What did I do in 2020? I survived. And if I sound too dramatic then I’ll put it a little differently – we, me and my loved ones, we’ve been healthy and we remembered how good it is to live with the things we had around us, without the usual organizational and social pressures, without the need to have more and travel to further and as exotic places as possible.
Looking around, at the state of the world, and especially of the people, I would say that I personally had a good year. I could even say a wonderful year, but I can’t ignore the tragedies that have constantly unfolded around us.
Probably the most significant thing is that I managed to publish a tiny volume of poetry that constantly focused my energy and concentration in 2020 and, especially, it tested my ability to complete a personal project so indifferent to the rest of the world. Because the physical universe exists in itself, disconnected from and indifferent to us, and the human universe has its own laws, tough and often opaque, which can however be sometimes used to protect ourselves.
A book, especially a book of poetry, is an adventure. To write, to publish and then to make it reach its readers! I am delighted that I had the courage to embark upon this adventure. The adventure continues, obviously, but I came to a firmer ground from where I can have a glimpse of what my readers think about my efforts.

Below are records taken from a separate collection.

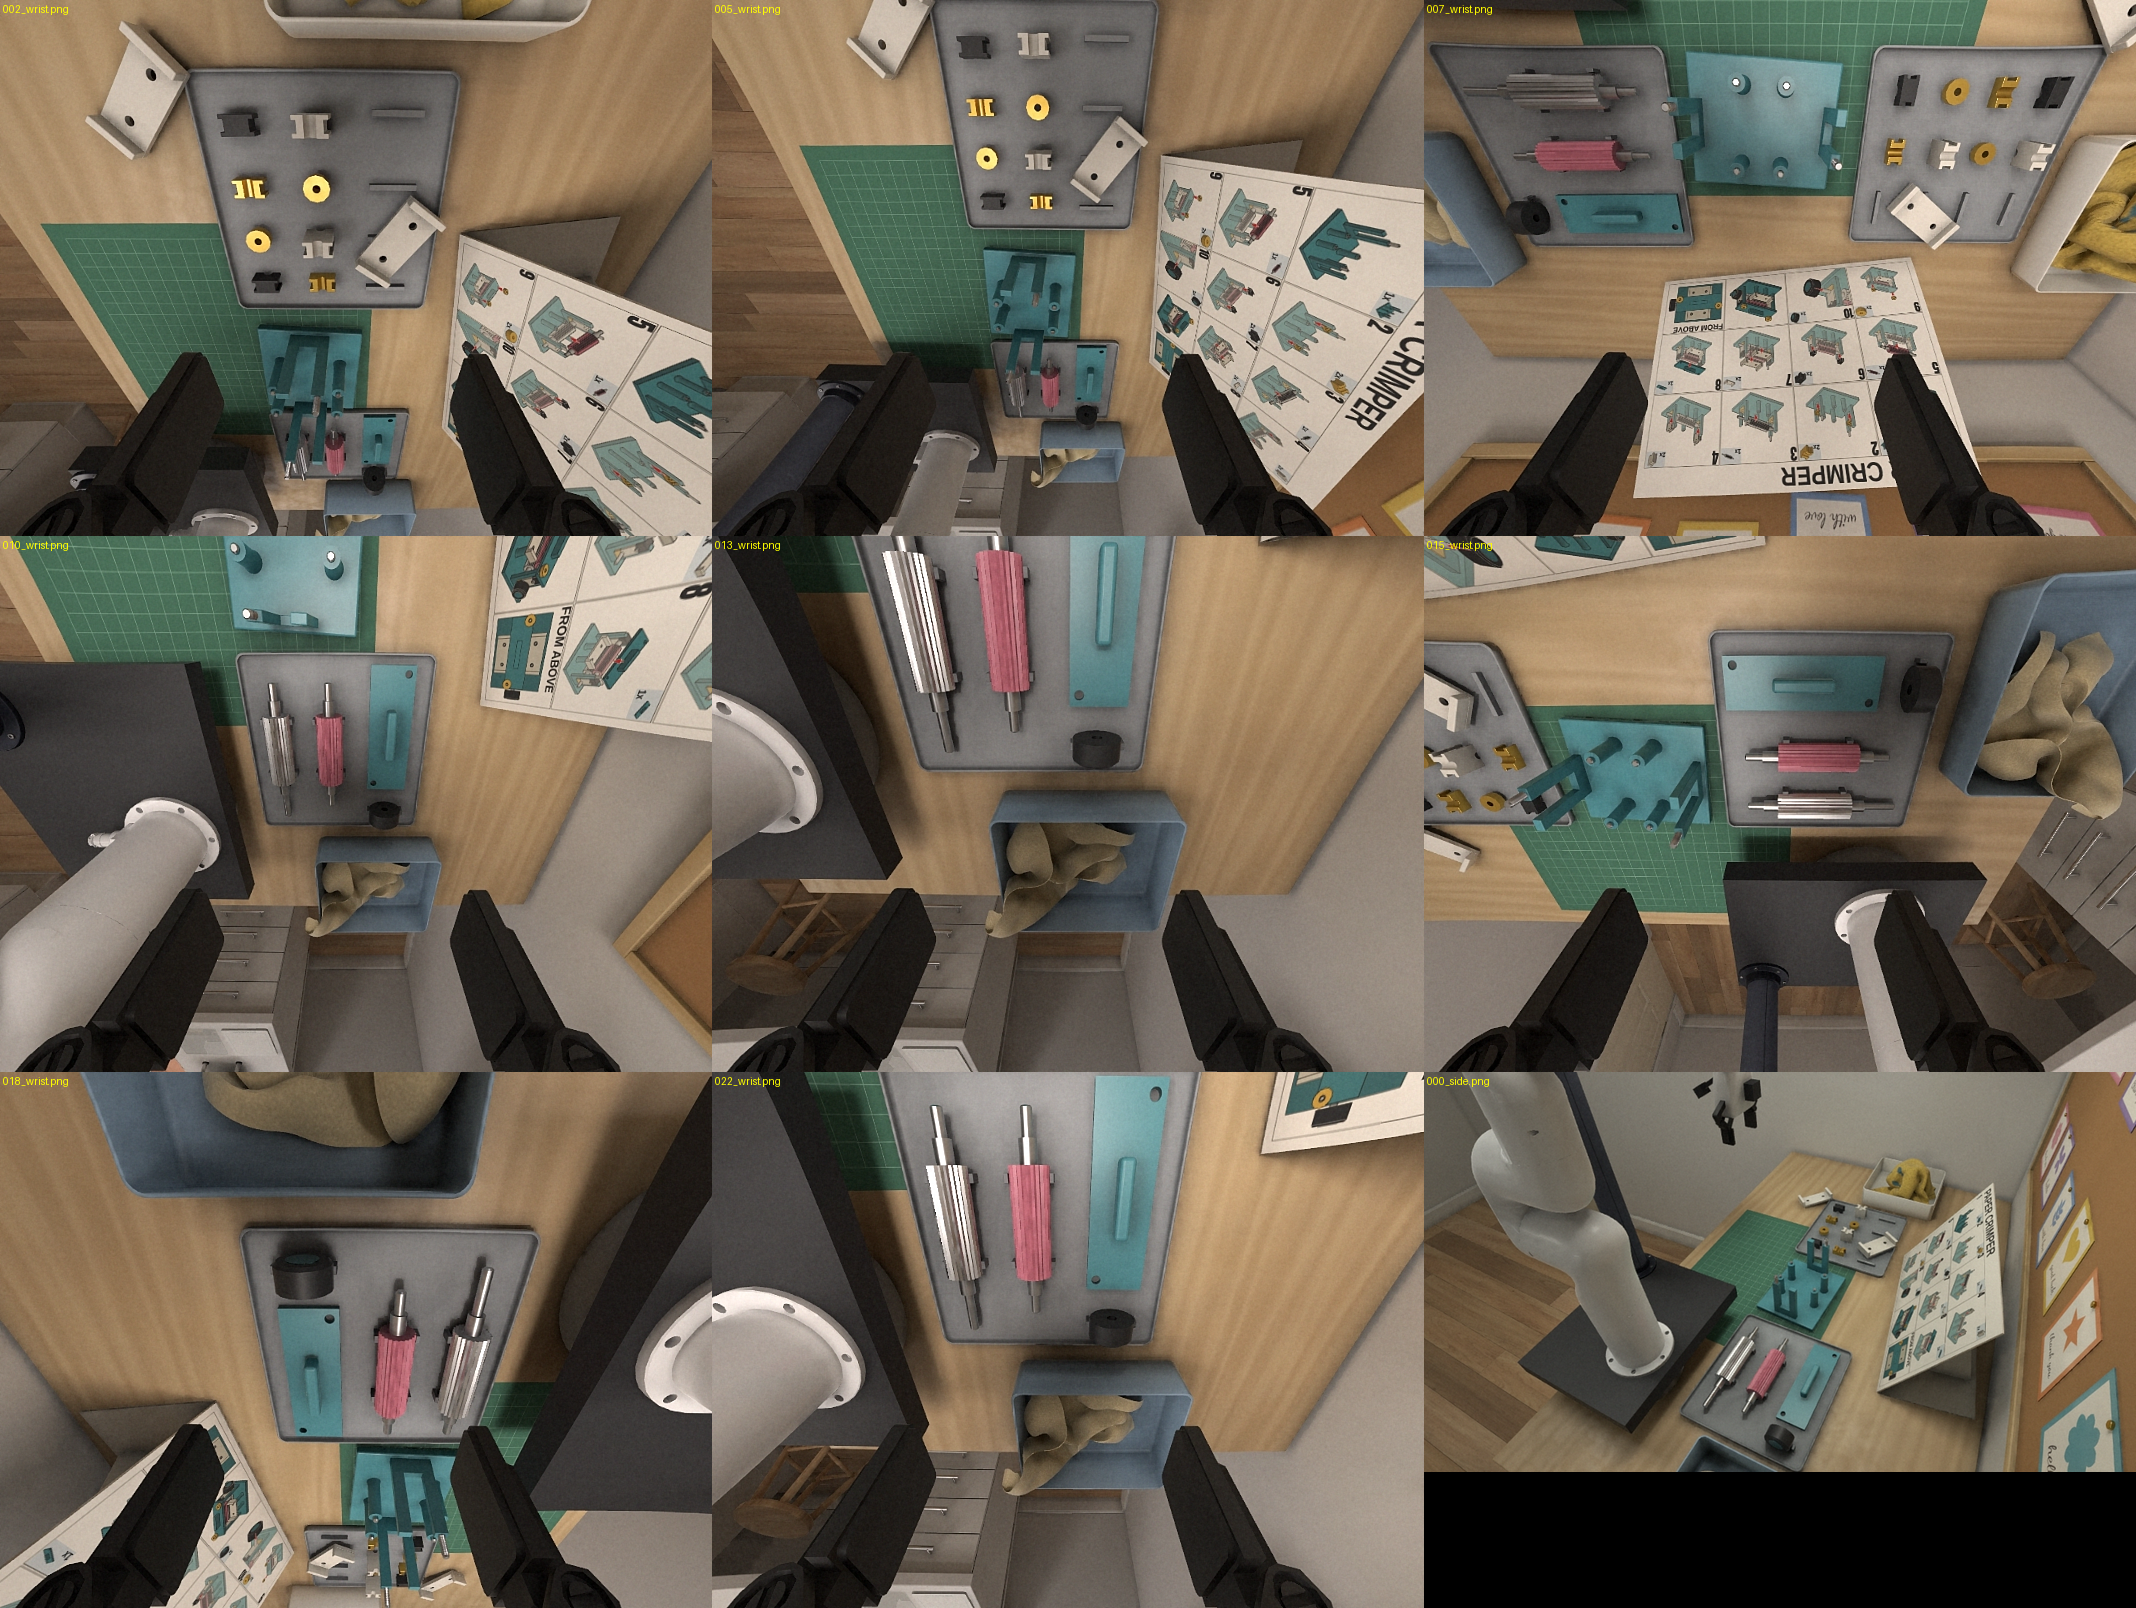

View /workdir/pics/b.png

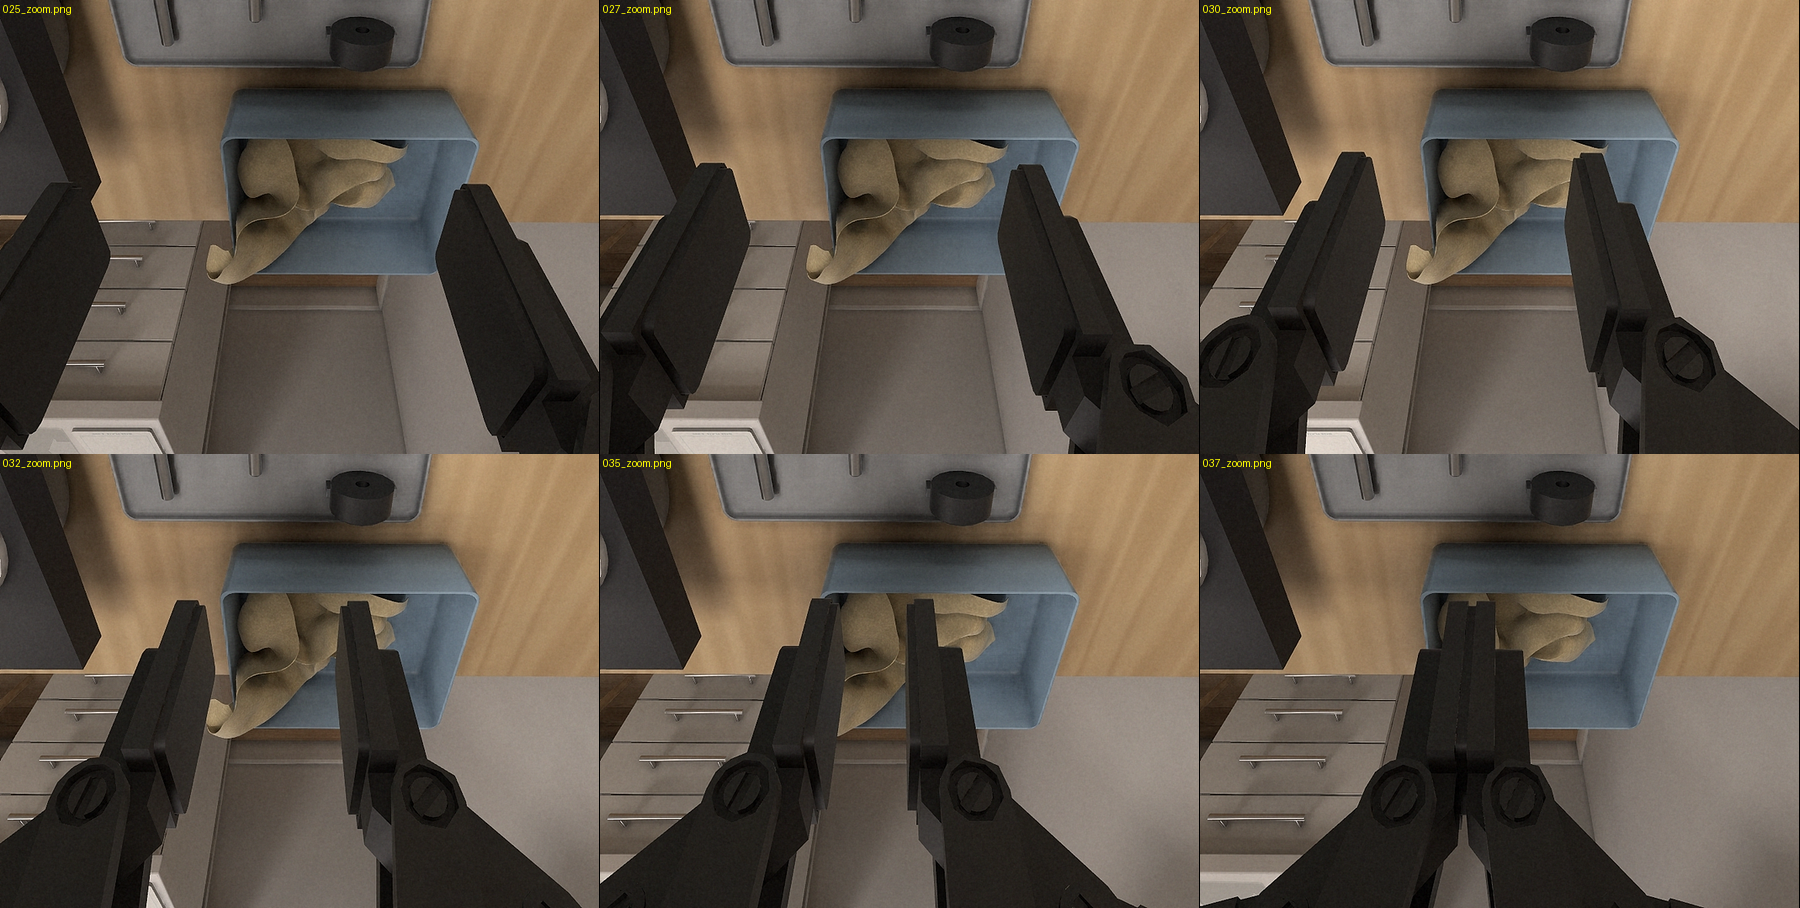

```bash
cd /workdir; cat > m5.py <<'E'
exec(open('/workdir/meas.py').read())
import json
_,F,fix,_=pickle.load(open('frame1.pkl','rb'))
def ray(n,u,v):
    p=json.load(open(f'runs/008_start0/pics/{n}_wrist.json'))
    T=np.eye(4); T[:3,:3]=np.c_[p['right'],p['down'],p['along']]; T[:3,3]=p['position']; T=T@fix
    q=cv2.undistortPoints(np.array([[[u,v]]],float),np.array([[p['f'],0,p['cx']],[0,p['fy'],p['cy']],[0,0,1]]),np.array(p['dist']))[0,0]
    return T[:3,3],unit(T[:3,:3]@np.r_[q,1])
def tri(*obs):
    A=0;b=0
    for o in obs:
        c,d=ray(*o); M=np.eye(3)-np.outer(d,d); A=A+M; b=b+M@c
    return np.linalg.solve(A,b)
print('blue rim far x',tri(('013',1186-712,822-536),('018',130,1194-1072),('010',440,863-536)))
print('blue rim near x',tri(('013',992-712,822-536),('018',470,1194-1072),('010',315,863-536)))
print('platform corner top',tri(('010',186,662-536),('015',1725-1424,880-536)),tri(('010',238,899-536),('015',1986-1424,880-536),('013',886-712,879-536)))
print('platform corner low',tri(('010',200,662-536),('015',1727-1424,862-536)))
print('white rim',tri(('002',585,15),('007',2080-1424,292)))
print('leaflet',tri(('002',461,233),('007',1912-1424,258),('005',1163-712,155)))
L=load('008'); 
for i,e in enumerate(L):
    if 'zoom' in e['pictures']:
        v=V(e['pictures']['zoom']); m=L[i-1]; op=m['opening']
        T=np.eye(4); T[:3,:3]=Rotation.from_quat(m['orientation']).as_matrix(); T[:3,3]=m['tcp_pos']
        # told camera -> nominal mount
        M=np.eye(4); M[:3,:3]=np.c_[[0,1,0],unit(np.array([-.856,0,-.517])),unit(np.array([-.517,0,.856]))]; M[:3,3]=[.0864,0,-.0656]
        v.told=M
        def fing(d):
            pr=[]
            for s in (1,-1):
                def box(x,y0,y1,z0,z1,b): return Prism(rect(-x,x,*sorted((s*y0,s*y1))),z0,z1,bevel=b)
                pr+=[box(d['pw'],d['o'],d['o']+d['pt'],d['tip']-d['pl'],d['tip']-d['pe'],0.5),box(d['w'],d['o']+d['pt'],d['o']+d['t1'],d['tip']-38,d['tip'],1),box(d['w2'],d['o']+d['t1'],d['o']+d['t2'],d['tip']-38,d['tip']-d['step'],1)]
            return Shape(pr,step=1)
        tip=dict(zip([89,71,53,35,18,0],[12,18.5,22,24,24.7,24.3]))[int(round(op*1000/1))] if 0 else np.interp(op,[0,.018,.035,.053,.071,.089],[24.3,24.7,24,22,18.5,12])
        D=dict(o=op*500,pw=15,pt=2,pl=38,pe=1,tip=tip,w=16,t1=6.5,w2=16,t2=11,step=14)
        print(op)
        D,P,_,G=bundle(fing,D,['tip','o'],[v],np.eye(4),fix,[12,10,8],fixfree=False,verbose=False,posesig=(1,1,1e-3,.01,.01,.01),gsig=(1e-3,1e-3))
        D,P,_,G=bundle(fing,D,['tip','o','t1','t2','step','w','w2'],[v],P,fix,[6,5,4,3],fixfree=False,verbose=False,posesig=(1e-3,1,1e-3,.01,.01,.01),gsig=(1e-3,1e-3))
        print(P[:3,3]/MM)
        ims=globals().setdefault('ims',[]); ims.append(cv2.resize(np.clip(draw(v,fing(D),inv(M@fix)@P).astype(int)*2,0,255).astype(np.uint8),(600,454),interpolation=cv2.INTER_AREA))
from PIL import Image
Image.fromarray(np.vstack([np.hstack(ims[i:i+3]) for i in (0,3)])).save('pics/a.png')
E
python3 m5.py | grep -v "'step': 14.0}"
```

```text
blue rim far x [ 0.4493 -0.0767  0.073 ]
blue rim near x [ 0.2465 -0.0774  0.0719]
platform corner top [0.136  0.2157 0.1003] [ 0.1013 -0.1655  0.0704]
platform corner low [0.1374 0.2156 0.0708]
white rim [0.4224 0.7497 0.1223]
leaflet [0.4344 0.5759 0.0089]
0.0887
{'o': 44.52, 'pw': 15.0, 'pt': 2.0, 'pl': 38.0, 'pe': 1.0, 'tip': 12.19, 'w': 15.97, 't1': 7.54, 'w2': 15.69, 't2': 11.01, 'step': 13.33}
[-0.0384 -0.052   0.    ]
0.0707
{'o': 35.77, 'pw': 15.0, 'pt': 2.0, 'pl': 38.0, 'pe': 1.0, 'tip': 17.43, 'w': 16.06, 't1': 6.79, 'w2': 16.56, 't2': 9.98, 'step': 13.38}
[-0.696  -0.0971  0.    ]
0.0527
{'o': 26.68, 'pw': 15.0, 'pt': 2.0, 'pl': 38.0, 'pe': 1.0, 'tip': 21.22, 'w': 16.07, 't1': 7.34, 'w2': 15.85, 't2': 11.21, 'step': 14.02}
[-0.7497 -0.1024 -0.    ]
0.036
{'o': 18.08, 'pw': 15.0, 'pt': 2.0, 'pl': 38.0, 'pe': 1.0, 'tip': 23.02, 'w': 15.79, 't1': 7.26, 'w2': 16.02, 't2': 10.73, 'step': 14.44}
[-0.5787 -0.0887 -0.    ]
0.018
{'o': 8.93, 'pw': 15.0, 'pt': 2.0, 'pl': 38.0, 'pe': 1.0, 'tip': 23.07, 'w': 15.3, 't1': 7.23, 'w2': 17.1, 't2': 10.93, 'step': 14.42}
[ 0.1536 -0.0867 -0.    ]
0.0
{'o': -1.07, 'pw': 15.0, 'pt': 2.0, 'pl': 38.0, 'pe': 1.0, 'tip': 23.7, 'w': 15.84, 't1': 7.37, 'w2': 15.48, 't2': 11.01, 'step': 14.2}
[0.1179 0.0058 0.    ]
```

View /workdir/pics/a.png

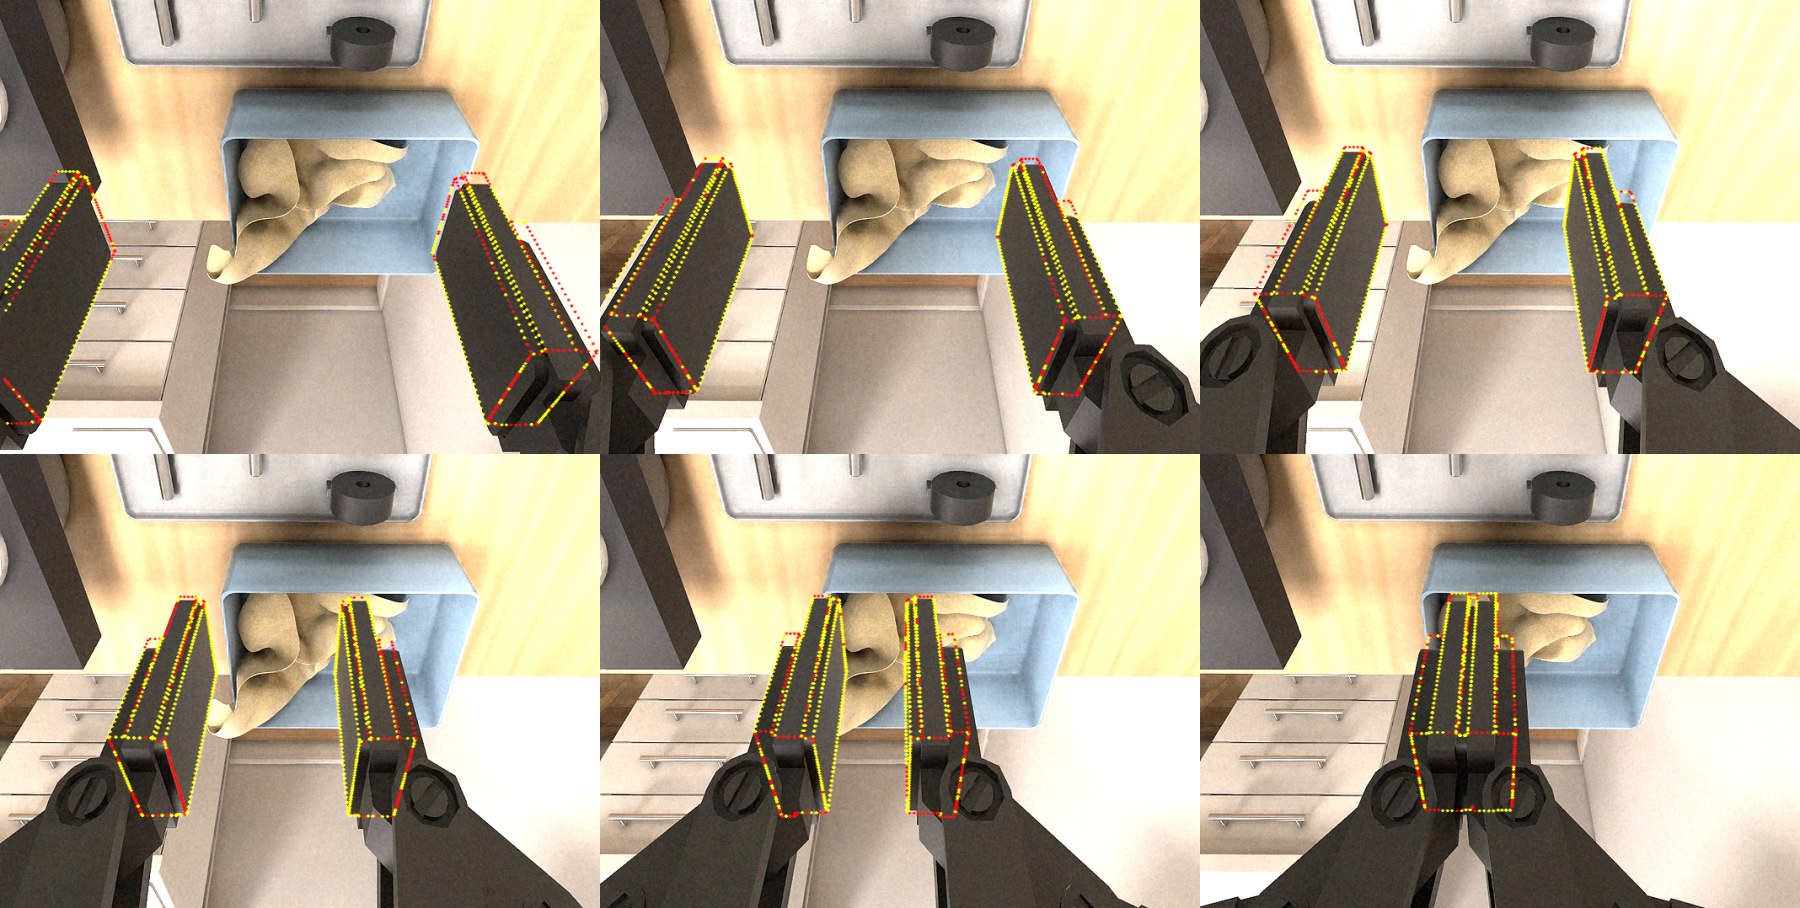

I hope to publish here some thoughts my Romanian or my international readers shared with me. Without revealing their names, of course. Why? This is a pretty intriguing story like most of the stories about our local culture. I use the term culture in its sociological sense. But I hope to develop my idea in the book of essays I am working on. I already published what some of my Romanian readers said. Now I’ll start with my Anglo-Saxon readers. I hope to translate everything into English or Romanian as the case may be.
1. Your book is a marvel! (…) I’ve sunk into the words, the thoughts, the feelings. And I love how you set the book up, the pace, the illustrations, everything. I usually feel bogged down by poetry as if it’s a language I never learned. Your words speak so directly, so honestly – a simplicity that couldn’t be more powerful.
2. (…) I especially love Matrix. What really impresses me about poets is that you can convey so much with so little, in a time when we hear more and more empty talk. And what you write about is very relevant to me! Thank you! To have such talent in two languages really is awesome. (…) Your poems really mean a lot to people of our age, especially people like me who have trouble putting our thoughts and feelings into words. You’ve made something beautiful out of getting older!
3. What a wonderful surprise (…) the poems and drawings which illustrate them so well. Two poems a day. Food for thought. So lovely (…) Finished reading the last poem … Loved all of them and the beautiful illustrations. Thank you. ✒️🖊️🍹
4. … your book of poems (…) is splendid and I just love the illustrations. Many congratulations on producing it at this difficult time.
5. Thank you for the beautiful book with the beautiful poems. (…) I love reading it. It’s a beautiful collection. Great job on doing this huge amount of work as I’m sure it was.